Quant à assimiler la musique des Cowboys à une beauferie de rednecks illuminés (Bush, C.Norris,Titanic etc)cela équivaut à mon avis à un contresens. S’il y a de la grâce dans cette musique, ce n’est pas celle pleine de kitsch et de bêtise des rassemblement évangelistes, mais bien plutôt celle des bars miteux et de la bière éventée, des filles paumées la nuit dans les rues and so on. La reprise du velvet est pas là pour rien.
Alors c’est bien la désinvolture, ça fait sans aucun doute très gonzo. Mais quand ça conduit à manquer de respect à la musique, c’est tout simplement inepte.
Je crois que le respect face à la musique c’est surtout de ne pas avoir l’impression d’assister à un concert de blues texan dans Walker Texas Ranger de Chuck Norris. et pourtant j’avais adoré le dernier album, c’est ca le pire.
C’est vrai la musique texane ou plus généralement du sud des États-Unis n’est pas forcément comparable avec celle des Cowboy Junkies… en effet, comment comparer des génies comme Hank williams ou J. Cash avec ce désespèrent opus?
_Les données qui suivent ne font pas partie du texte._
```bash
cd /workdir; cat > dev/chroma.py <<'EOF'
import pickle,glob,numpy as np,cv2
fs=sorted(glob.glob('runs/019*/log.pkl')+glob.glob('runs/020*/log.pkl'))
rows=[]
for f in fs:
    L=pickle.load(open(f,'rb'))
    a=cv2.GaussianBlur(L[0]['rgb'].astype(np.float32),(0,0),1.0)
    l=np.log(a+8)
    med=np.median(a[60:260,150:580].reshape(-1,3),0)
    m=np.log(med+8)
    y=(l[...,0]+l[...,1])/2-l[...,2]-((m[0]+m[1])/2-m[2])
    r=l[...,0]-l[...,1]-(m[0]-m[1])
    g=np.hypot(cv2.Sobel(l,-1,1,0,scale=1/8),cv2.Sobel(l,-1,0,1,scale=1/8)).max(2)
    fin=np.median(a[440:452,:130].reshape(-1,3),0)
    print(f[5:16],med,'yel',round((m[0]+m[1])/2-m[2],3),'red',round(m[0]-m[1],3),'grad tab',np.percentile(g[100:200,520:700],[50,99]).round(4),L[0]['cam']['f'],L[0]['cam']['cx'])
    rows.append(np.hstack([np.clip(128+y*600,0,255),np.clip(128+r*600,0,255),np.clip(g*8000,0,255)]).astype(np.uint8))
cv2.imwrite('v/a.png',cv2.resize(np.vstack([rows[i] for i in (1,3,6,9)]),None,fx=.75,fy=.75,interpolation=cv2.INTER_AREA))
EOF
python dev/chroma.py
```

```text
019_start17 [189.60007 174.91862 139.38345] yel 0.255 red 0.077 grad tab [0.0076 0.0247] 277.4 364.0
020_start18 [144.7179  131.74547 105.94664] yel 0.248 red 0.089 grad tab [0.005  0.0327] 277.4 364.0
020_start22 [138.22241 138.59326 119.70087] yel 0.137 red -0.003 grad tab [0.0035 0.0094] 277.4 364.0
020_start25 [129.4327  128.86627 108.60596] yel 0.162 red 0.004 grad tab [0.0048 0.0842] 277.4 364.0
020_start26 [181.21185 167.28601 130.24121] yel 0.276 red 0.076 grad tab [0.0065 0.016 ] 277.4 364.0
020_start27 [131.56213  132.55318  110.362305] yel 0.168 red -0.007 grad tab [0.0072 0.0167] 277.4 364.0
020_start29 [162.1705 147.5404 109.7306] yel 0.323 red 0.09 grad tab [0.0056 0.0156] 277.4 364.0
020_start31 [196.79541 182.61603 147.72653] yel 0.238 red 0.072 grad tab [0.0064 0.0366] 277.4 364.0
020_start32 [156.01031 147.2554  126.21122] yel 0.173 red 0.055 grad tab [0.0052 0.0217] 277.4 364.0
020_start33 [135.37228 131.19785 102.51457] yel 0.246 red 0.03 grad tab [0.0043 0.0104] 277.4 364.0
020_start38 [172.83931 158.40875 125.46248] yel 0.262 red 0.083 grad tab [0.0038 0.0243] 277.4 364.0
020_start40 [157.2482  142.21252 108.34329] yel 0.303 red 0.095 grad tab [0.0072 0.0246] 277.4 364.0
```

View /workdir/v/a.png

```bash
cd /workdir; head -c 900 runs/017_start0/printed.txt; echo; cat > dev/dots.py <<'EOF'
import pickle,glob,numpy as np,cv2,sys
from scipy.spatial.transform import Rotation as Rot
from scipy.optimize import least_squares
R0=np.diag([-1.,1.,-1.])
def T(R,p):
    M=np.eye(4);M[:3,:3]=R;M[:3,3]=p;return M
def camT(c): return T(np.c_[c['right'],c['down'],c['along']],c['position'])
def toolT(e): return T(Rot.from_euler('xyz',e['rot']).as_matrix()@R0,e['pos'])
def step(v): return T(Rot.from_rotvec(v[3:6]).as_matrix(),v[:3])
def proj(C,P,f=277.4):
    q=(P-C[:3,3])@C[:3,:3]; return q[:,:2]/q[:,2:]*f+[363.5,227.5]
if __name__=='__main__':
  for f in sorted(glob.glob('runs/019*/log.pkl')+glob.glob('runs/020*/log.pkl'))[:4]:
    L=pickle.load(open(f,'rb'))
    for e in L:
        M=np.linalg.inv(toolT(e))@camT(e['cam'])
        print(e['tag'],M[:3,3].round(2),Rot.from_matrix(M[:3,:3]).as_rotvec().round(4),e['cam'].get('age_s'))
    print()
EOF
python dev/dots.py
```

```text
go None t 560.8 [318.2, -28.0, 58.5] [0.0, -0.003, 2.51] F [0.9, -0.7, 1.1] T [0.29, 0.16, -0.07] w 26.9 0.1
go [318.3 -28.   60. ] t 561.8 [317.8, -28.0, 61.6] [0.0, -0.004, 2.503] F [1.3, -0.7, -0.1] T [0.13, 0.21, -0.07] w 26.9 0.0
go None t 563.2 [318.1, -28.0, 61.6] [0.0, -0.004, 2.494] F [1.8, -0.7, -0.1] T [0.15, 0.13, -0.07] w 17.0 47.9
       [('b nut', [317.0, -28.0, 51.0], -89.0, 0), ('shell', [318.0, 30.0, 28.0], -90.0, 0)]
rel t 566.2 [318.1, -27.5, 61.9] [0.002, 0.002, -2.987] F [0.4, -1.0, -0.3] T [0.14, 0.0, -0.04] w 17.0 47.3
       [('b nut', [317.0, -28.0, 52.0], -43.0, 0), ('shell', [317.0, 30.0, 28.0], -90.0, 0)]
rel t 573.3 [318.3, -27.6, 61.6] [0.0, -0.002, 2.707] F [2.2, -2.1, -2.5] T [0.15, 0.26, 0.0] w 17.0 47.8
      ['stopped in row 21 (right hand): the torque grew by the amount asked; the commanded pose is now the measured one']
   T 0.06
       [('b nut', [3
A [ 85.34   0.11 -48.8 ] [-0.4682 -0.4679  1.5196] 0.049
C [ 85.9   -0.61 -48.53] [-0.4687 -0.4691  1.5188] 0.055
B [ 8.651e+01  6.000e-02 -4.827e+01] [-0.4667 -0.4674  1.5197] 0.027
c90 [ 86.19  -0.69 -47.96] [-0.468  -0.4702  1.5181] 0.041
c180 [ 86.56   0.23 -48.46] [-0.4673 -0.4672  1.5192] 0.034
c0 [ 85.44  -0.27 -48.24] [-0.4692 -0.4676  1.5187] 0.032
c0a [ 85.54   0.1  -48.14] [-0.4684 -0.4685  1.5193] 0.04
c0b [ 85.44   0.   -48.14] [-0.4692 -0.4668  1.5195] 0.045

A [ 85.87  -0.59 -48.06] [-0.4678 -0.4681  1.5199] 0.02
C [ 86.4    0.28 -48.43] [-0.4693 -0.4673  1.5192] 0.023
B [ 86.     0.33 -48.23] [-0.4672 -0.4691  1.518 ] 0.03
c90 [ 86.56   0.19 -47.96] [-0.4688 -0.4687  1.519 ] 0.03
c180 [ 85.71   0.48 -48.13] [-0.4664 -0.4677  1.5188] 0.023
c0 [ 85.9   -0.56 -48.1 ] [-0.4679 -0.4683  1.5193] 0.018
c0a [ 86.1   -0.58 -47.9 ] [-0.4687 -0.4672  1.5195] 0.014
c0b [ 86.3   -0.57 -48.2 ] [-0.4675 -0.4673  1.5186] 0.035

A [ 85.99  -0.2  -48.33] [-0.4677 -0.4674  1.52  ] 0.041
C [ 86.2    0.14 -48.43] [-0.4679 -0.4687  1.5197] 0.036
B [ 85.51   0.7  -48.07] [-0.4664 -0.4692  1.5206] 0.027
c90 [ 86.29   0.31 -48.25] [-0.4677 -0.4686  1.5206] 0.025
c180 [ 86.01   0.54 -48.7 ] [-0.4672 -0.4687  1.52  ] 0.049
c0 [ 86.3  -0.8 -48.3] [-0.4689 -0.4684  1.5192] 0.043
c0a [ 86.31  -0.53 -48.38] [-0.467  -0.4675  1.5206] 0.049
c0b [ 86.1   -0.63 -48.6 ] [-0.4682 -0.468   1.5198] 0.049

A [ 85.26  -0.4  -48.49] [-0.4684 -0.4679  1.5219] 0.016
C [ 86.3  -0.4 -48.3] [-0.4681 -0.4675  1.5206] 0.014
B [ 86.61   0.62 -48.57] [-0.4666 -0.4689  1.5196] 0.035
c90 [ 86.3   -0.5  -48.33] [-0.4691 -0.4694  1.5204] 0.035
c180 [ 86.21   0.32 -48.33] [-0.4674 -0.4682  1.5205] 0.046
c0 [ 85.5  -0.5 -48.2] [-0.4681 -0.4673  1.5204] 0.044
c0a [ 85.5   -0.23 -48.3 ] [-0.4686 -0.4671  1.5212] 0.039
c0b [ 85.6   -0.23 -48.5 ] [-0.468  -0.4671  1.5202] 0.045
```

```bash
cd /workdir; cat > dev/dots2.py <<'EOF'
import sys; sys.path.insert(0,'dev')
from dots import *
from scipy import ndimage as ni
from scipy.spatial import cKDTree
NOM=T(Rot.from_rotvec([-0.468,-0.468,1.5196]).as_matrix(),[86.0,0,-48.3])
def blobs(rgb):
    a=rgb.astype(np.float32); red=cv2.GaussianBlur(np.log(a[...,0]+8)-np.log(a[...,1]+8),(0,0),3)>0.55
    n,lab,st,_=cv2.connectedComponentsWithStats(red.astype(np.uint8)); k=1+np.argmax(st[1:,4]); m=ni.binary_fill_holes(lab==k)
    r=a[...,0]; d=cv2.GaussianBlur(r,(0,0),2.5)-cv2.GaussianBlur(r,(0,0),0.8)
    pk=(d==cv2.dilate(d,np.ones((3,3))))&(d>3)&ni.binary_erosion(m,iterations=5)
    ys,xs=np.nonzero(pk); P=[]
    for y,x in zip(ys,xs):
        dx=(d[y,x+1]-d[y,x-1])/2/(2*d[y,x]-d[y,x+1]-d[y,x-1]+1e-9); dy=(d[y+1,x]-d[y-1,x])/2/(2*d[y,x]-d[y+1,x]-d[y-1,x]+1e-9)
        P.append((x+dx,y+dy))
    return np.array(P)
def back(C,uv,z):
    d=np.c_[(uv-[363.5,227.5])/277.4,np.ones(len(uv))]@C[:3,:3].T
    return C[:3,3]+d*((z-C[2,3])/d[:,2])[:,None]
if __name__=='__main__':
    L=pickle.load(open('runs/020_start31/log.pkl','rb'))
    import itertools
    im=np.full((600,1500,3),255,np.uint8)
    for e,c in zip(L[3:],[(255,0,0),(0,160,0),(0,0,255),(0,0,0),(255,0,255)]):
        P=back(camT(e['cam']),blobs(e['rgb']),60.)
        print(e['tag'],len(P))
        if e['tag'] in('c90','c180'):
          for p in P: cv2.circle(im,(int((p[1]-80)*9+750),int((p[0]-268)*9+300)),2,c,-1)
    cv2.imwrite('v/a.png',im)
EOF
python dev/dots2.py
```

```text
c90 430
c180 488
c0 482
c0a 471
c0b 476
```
Et si insulte il y a, c’est eux même qui l’on proférée en dénaturant leur album. En participant à un projet dont la créativité et l’originalité s’essouffle encore plus vite qu’un asthmatique dans un concours de saut à la corde. La aussi difficile de comparer avec des musiciens de rock chrétien… Car eux au moins, pour à la masse qu’ils soient, dégagent une putain d’énergie. Parce que ceux qui ont vu le DVD (enfin ceux qui ont survécu), savent qu‘à coté les Cramberries c’est festif… l’idée partait d’une bonne intention, mais somme toutes l’enfer aussi en est pavé
…
Pour avoir vue ce DVD… il est clair que l’on ne ressent ni Cow Boy ni Junkie dans cette musique.
Ou alors un Cow Boy français (type de Camargue) junkie à la sauge sauvage.
Pas de quoi savoir manier la Jumbo Gibson.
Pas aussi bon que le Trinity, mais quand même sacrément subtil et bien torché ce “Trinity Revisited”. A des kilomètres de la posture…




ETRE DIEU
ouai c’est chiant.
J’aime bien le “footing avec un slip en papier de verre”.